Many books have been written on how to save money and how to get rich quick, yet there are relatively few millionaires running around in attestation to the efficacy of these schemes. Generally, the notion is always the same, “pay yourself first” they say. Some authors prescribe a savings value based on percentages of income, for instance 10% or 20% should be set aside each pay.
It sounds so easy, yet saving money is a very real challenge for most Canadians. The government has made it even more challenging to save money by making it easier for Canadians to liquidate savings.
Canadians are encouraged to use RSP or TFSA investments for down payments as first-time home buyers and to repay debts. The money taken from such plans theoretically remain in the plans, at least for tax purposes. A small percentage must be repaid to the plan each year to avoid the tax consequences of withdrawal. From a statistical point of view, the money is still saved although that is clearly not the case.
Some sources report that nearly half of all RSPs in Canada have been raided by savers for the purchase of real property or the repayment of debts.
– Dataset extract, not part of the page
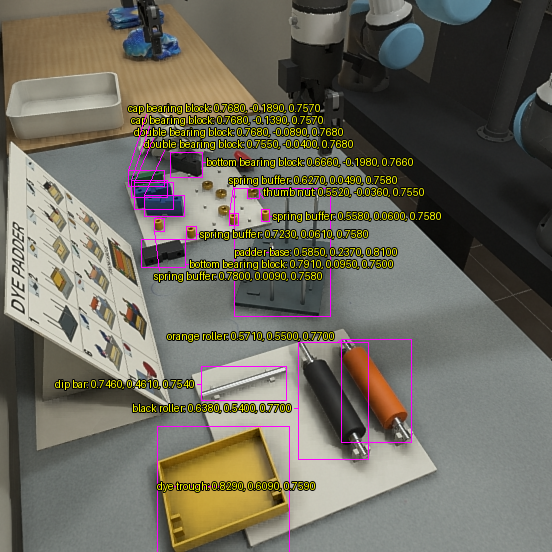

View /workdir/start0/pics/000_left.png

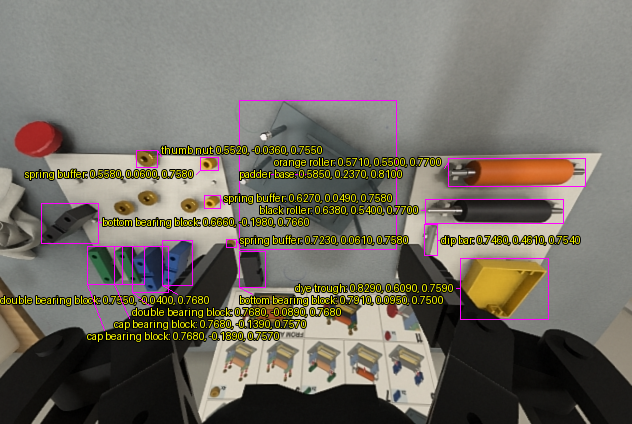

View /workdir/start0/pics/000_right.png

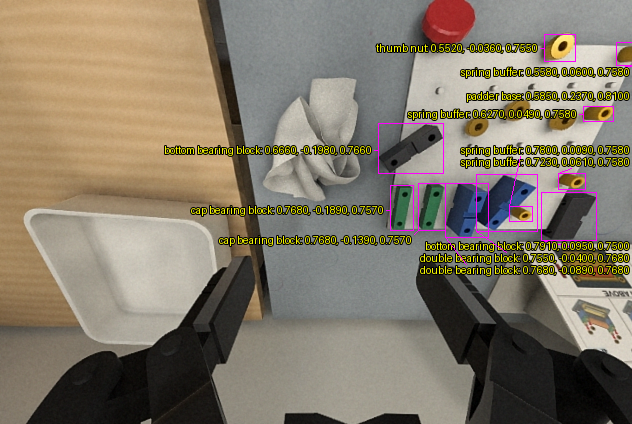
Saving money ought to be a priority, it ought to be the first not the last item on the budget wish list. While the percentage value suggested by some writers may not be realistic, the idea of prioritizing is. Try putting a very small amount $10 per month and increase it incrementally over a long period of time so that you can adjust your budget to the increases with stressing your ability to pay your bills.
Think about making corresponding reductions in non-necessity spending such as smoking, alcohol, entertainment and eating out. For more than half of Canadians, who live below the poverty line, saving money is not likely to happen, but for those who do earn more than the LICO putting a small amount aside each month may be reasonable.